Doug Alan's story

‘I have always considered that I never had a childhood … I cannot stress enough that children deserve a childhood without adopting childhood in a survival mode.’

In a statement to the Royal Commission, Doug wrote: ‘I am very tired and weary of recalling the past. I just wish … the issues and reminders of the past that always [seemed] to be sitting in a box on a shelf for [over 50] years, would just disappear altogether’.

Doug has never told anyone the specific details of his childhood trauma.

When he was five, Doug’s parents separated and his father placed him and his siblings into care in New South Wales. ‘I was a [resident] of two children’s homes … The second home was … run by the United Protestant Association … I then went to live with non-relatives to the age of [nearly 13] … [and then went] to live with my father.’

The first children’s home Doug went to in the early 1960s was run by a couple and ‘for many years I could only think of them with the word, “cruel” to describe their behaviour toward me … I do not wish to speak about it. It is a mixture of embarrassment [and] shame in the way I was treated. They had no genuine kindness, consideration and no fairness …

‘I remember once, when they were being extremely degrading towards me, I was thinking, “Why are they doing this? I have done nothing wrong. Why? Why?” It still haunts me today. I feel strongly that I would fall apart if I went into the details and [started] describing the events. I was [a] victim of their hostility and lies.’

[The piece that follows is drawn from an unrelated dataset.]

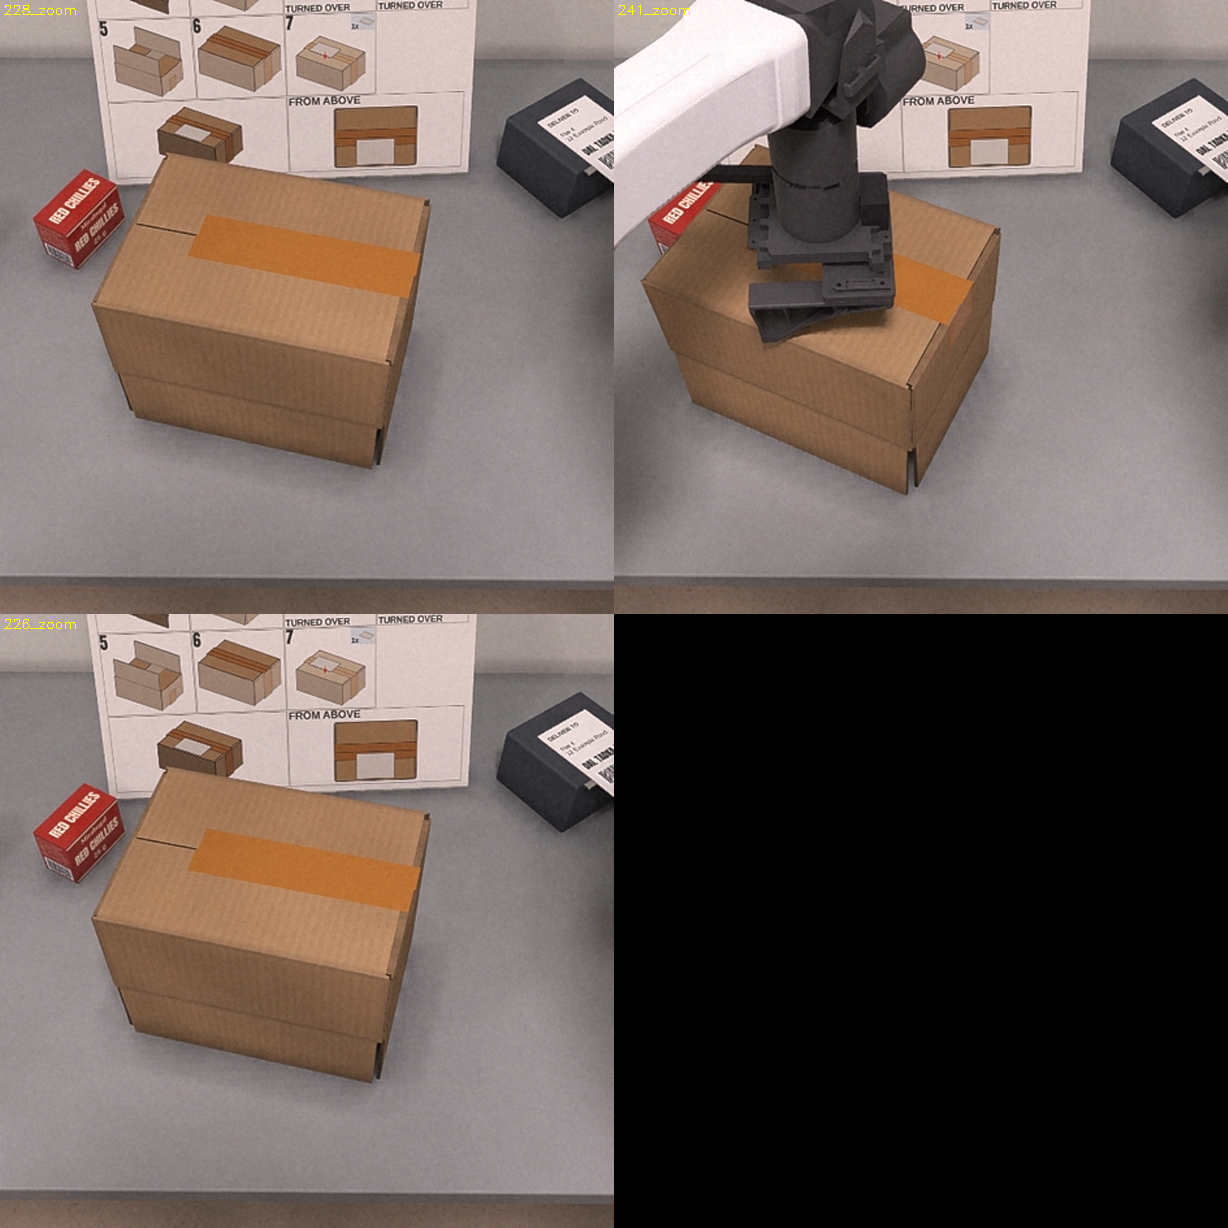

Doug told the Commissioner that at the second children’s home, ‘what [happened] to me would have put someone in prison then and now if reported’. Doug and other boys were sexually abused by a worker at the home, who took them on outings and then booked into hotels. There, he would drug their milk and sexually abuse them.

Doug never reported the abuse.

‘As a small child away from any family … you have no one to trust, to talk to and to confide with. I learnt from a very early age that to survive was not to speak up, not to draw attention to yourself. I knew then that the less you say, the less you can get into trouble … Adults do not always believe what children say.’

Doug believes that he survived childhood sexual abuse, ‘at a cost. The cost of unpleasant memories and the ramifications that it carries, that continues to resurface … I am still a person that mostly [lives] life quietly in comparison to others. This is despite having an outward appearance of having friends and appearing to socialise reasonably well’.

Doug married and had children and commented to the Commissioner that ‘when you have children … you see children that age and you think, when you were that age … It influences how you bring your own children up, and so forth’.

After Doug saw a program on television about child sexual abuse, he contacted the United Protestant Association and they paid for him to attend 20 sessions of counselling with Relationships Australia. Although the counselling was helpful, he did not reveal any details of the sexual abuse to his counsellor.

Doug would like to see that ‘all workers and volunteers [in institutions] … can report … child sexual abuse … knowing that [there] are policies, procedures and checklists in place that are practical to use and provide fairness to all parties, and that reporting will be treated seriously, professionally, confidentially and without any repercussions … to the person reporting’.

Doug is unsure whether or not to seek compensation for the sexual abuse he experienced at the Protestant children’s home. ‘I do think at times that seeking … compensation may be a significant way for me to put the past further behind. Then maybe the past can be put in a box and be buried in six tonnes or more of concrete … never to resurface again in any form.’